Event route planned and designed by Paul F in 2014.

Weather: clear skies, bright sunshine, cold 4°C, light wind NW 7mph.

Attendance: 19 heads: 18 male, 1 female. 1 new member.  Meal was 20 heads, including 2 non-walkers.

Time: 11:21 to 13:24.  Meal ended at 15:55.

Terrain: pavement, road, grass fields, muddy woodland tracks, cultivated fields.

Elevation: start at 115m, highest 128m, lowest 70m.

Number of watercress farms on the route: 1.

Number of sewage works on the route: 0

This was a circular walk of 4.3 miles from Church End in Sarratt, SW the River Chess, W to Chenies in Buckinghamshire, N to Chenies Bottom and the River Chess, E to Sarratt Bottom and SE to Church End.  The annual Christmas bloat-out followed the walk.  The meal was at the Cock Inn, Sarratt.

Starting off at the Cock Inn, Sarratt, we crossed over to the 12th century Church of the Holy Cross, grade 2* listed, passing in front of it through the churchyard and then passing a large 18th century manor house “Goldingtons”, a grade 2 listed building (currently for sale in December 2014, 52 acres, 9 beds, 8 baths, 8 reception rooms, 1,105m² living space, swimming pool, stables, leisure centre, fishing rights, tennis court, a steal at £5m).  As we went downhill into the River Chess Valley, the sun shone low and bright, illuminating glorious views of the landscape and the undersides of red kites flying overhead.

We walked near to the river on the Chess Valley Walk and crossed over the river on a small footbridge onto the Chiltern Way.  The ground then became muddy as we entered Turveylane Wood, which had amazing backlit views uphill.  We reached the village of Chenies and passed Chenies Manor, a grade 1 listed building dating back to 12th century.  It has a very colourful history, more-or-less starting with a contested bequest in 1494.  Today, the house is still a private residence, run as a venue business, hosting functions from weddings to corporate pow-wows and has also served as a film set.  In between all of this, the house is open to the public, except when we walked past it!

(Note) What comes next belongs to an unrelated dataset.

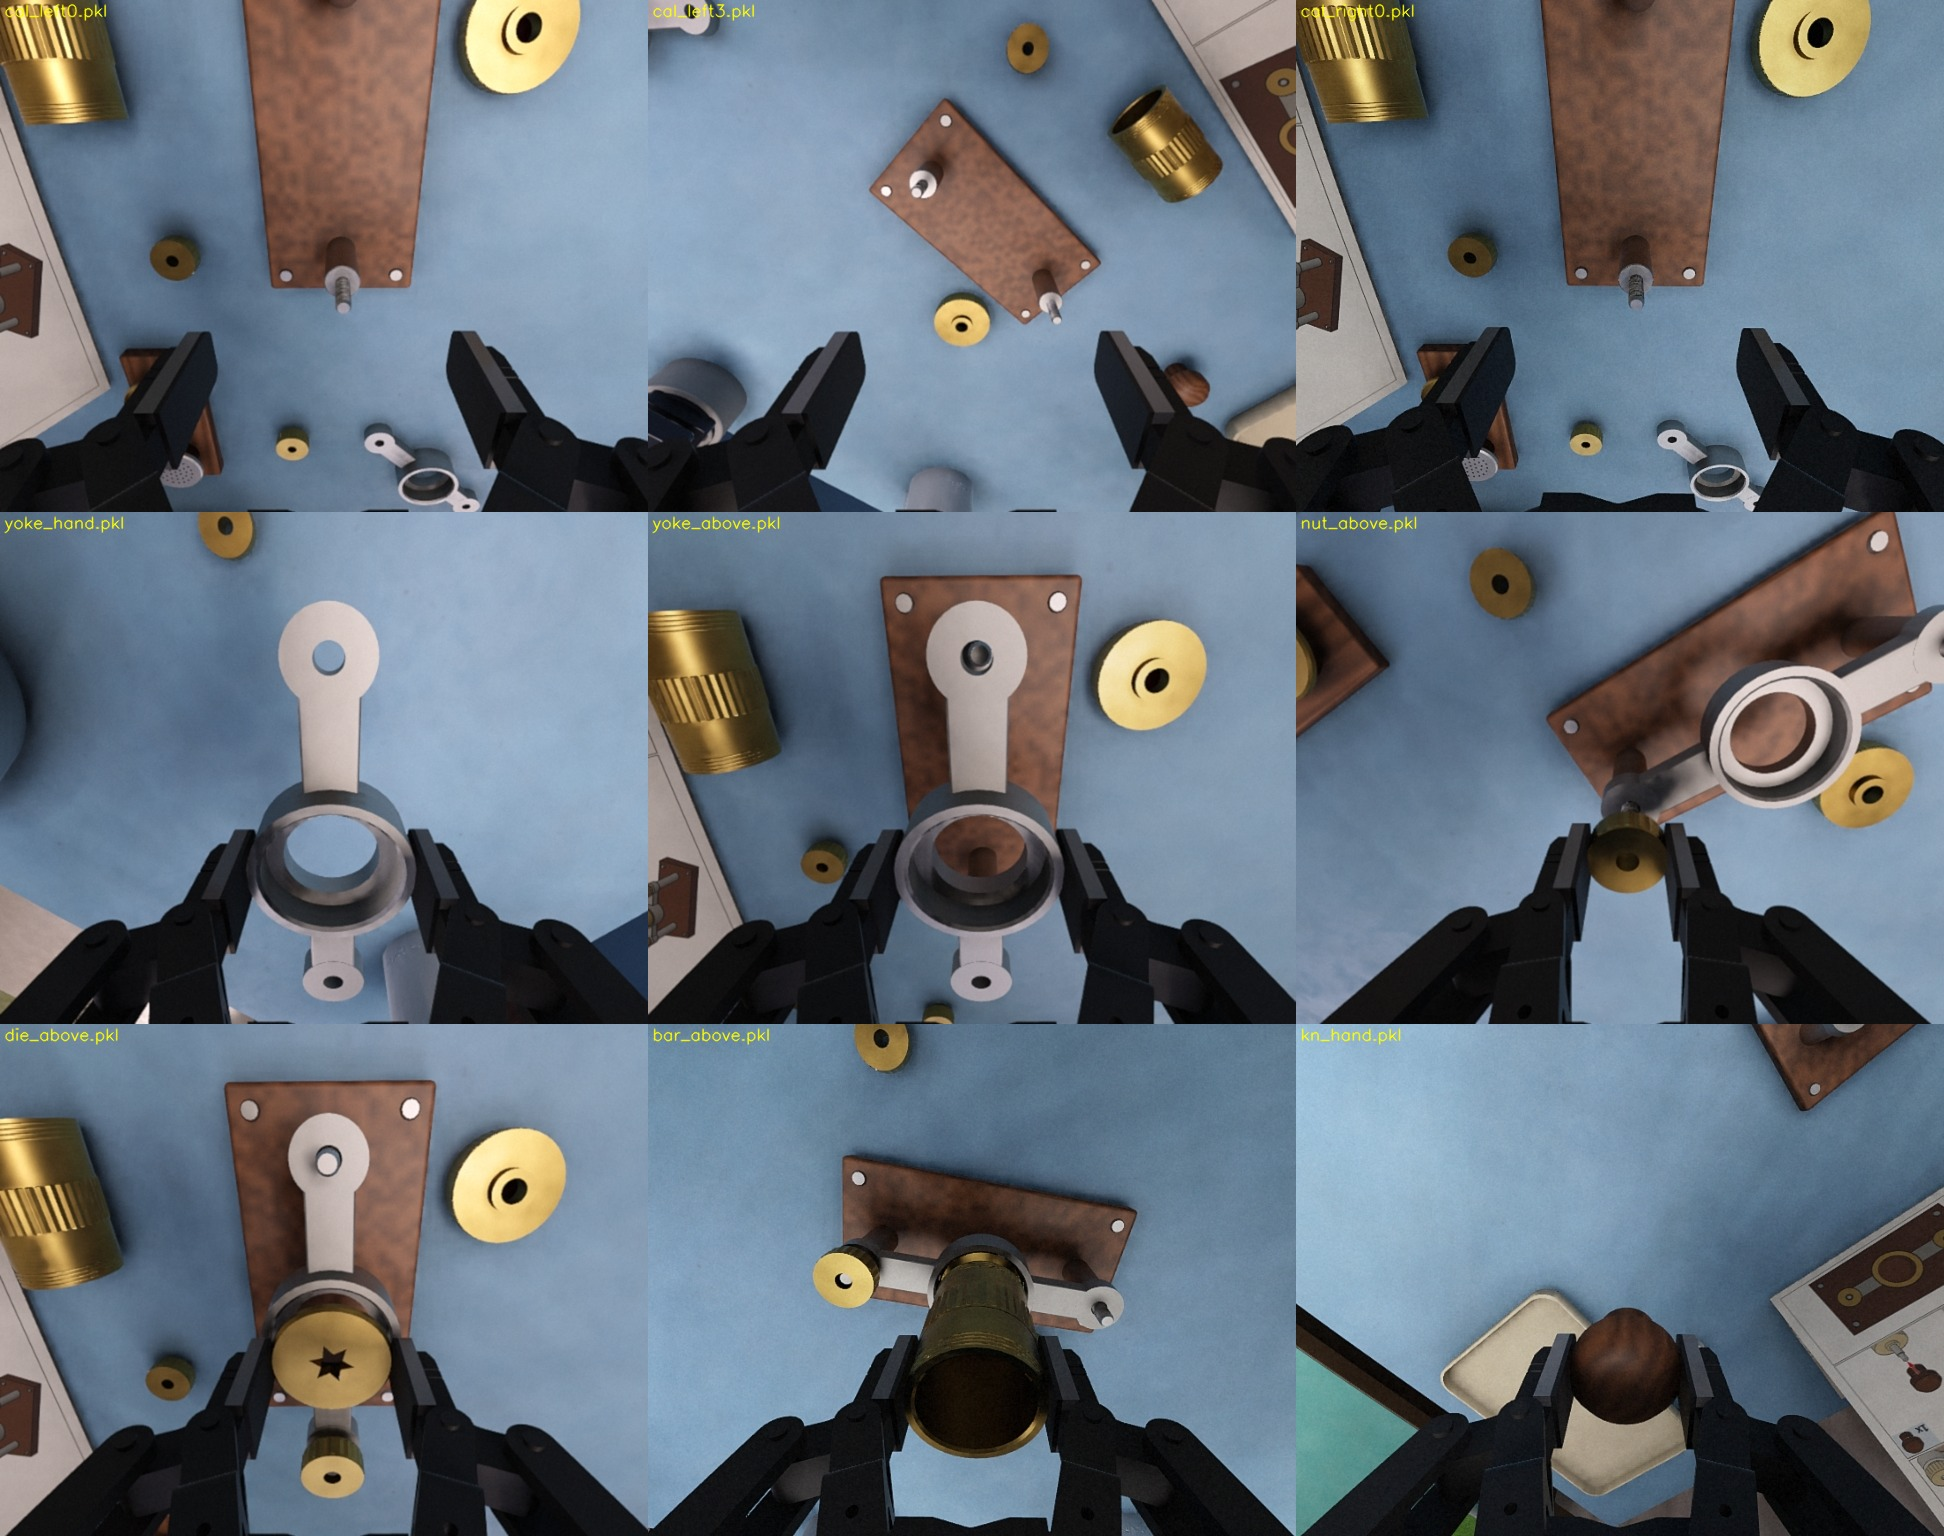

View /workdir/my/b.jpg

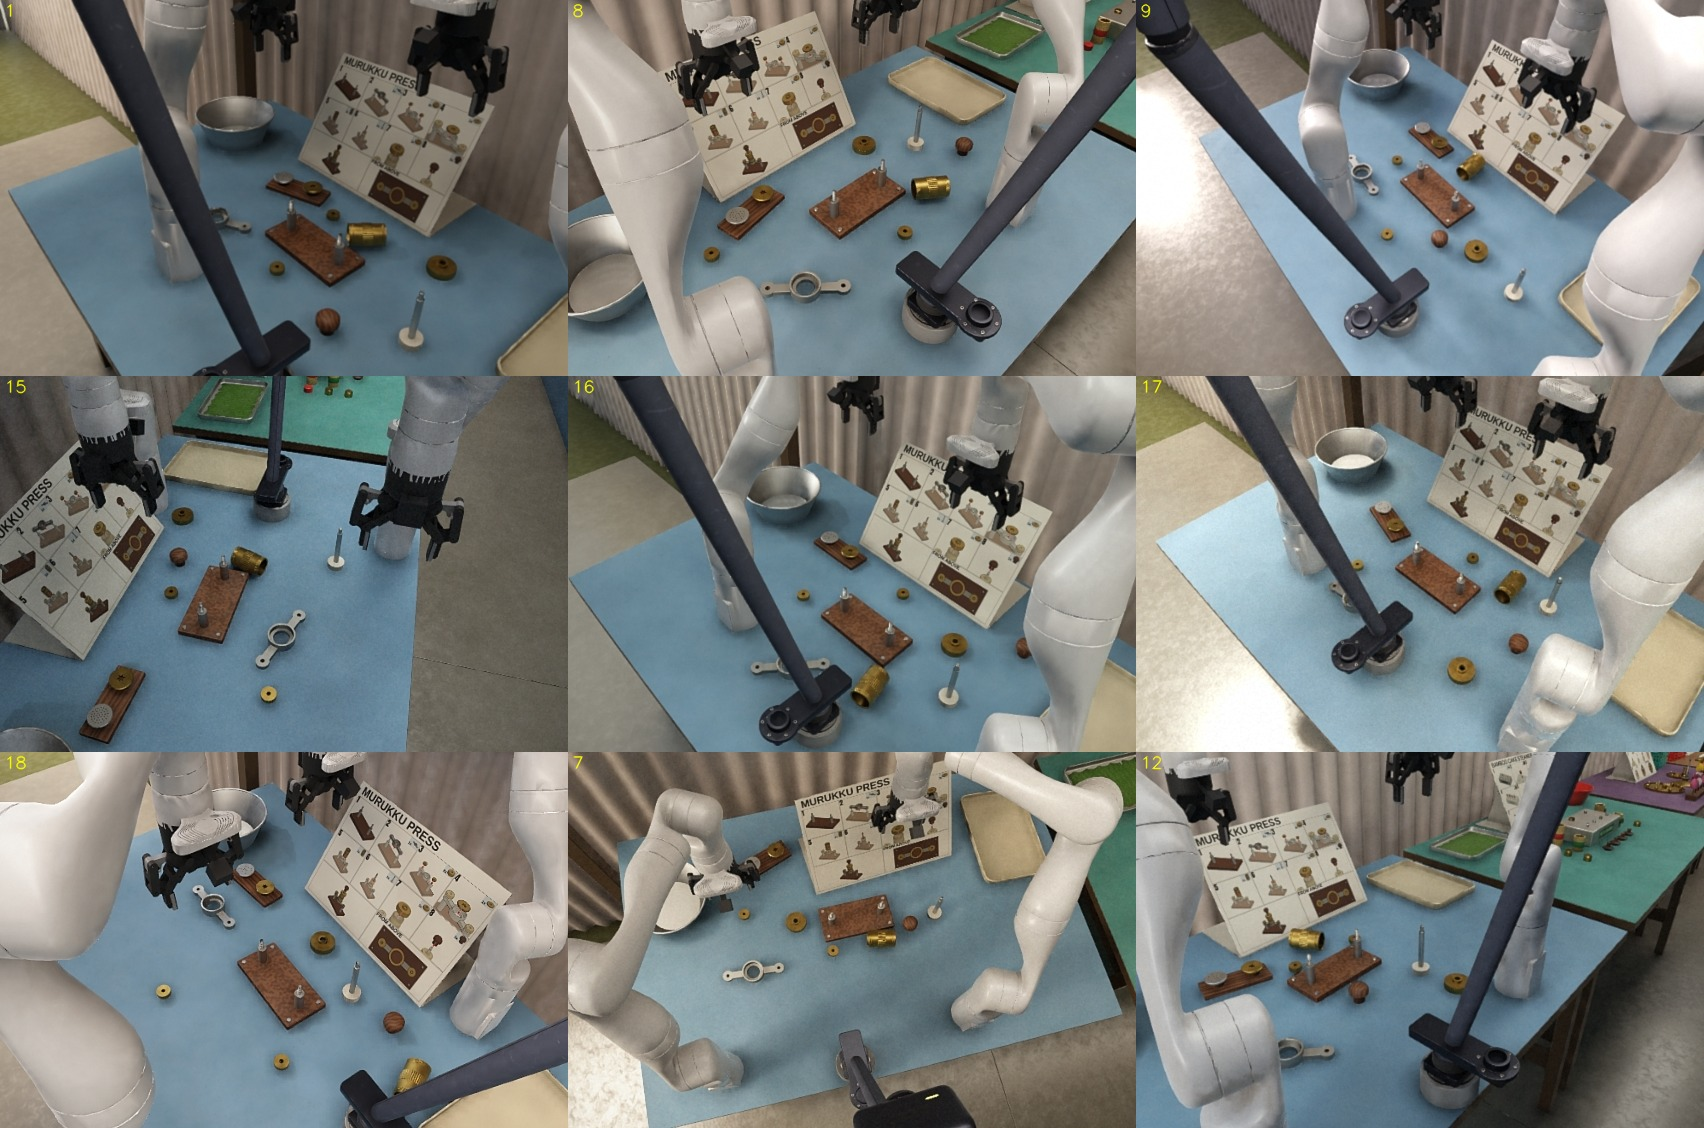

We then entered some more woodland, heading back into the valley, stopping for some of Krispian’s excellent homemade mince pies.  Then up to Chenies Bottom and back to the Chess, re-entering Hertfordshire.  Part of this area is Frogmore Meadow nature reserve, a site of special scientific interest of 4.6ha, listed for being a lowland neutral grassland, part-owned by the Herts and Middlesex Wildlife Trust.  Here, we had fantastic views of the bloated river and were able to watch a grey heron skulking, and ducks and other common water birds.

After this, we came to a watercress farm.  Unfortunately, the farm had no stock on sale!  We quickly moved on to Sarratt Bottom and climbed the hill back to Church End, walking around the back of the Church, returning to the Cock Inn.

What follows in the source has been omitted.